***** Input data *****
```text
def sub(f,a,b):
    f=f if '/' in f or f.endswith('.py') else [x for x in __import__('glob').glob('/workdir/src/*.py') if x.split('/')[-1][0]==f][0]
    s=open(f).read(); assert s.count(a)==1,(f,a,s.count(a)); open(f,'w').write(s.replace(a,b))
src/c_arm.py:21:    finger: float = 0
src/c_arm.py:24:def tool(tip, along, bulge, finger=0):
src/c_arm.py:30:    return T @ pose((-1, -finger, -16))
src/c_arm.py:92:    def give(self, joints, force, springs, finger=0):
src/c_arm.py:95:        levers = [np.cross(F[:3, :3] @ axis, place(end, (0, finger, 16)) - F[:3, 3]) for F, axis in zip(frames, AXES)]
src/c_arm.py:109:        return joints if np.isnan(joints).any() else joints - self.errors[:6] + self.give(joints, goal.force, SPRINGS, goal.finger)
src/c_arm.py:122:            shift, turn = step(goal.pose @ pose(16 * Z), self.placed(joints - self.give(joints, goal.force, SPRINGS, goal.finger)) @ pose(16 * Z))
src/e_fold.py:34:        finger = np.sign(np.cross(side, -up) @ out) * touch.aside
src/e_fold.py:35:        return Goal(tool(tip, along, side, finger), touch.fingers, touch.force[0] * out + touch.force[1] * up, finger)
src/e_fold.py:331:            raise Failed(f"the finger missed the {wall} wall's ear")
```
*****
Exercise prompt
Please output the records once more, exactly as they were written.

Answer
```text
def sub(f,a,b):
    f=f if '/' in f or f.endswith('.py') else [x for x in __import__('glob').glob('/workdir/src/*.py') if x.split('/')[-1][0]==f][0]
    s=open(f).read(); assert s.count(a)==1,(f,a,s.count(a)); open(f,'w').write(s.replace(a,b))
src/c_arm.py:21:    finger: float = 0
src/c_arm.py:24:def tool(tip, along, bulge, finger=0):
src/c_arm.py:30:    return T @ pose((-1, -finger, -16))
src/c_arm.py:92:    def give(self, joints, force, springs, finger=0):
src/c_arm.py:95:        levers = [np.cross(F[:3, :3] @ axis, place(end, (0, finger, 16)) - F[:3, 3]) for F, axis in zip(frames, AXES)]
src/c_arm.py:109:        return joints if np.isnan(joints).any() else joints - self.errors[:6] + self.give(joints, goal.force, SPRINGS, goal.finger)
src/c_arm.py:122:            shift, turn = step(goal.pose @ pose(16 * Z), self.placed(joints - self.give(joints, goal.force, SPRINGS, goal.finger)) @ pose(16 * Z))
src/e_fold.py:34:        finger = np.sign(np.cross(side, -up) @ out) * touch.aside
src/e_fold.py:35:        return Goal(tool(tip, along, side, finger), touch.fingers, touch.force[0] * out + touch.force[1] * up, finger)
src/e_fold.py:331:            raise Failed(f"the finger missed the {wall} wall's ear")
```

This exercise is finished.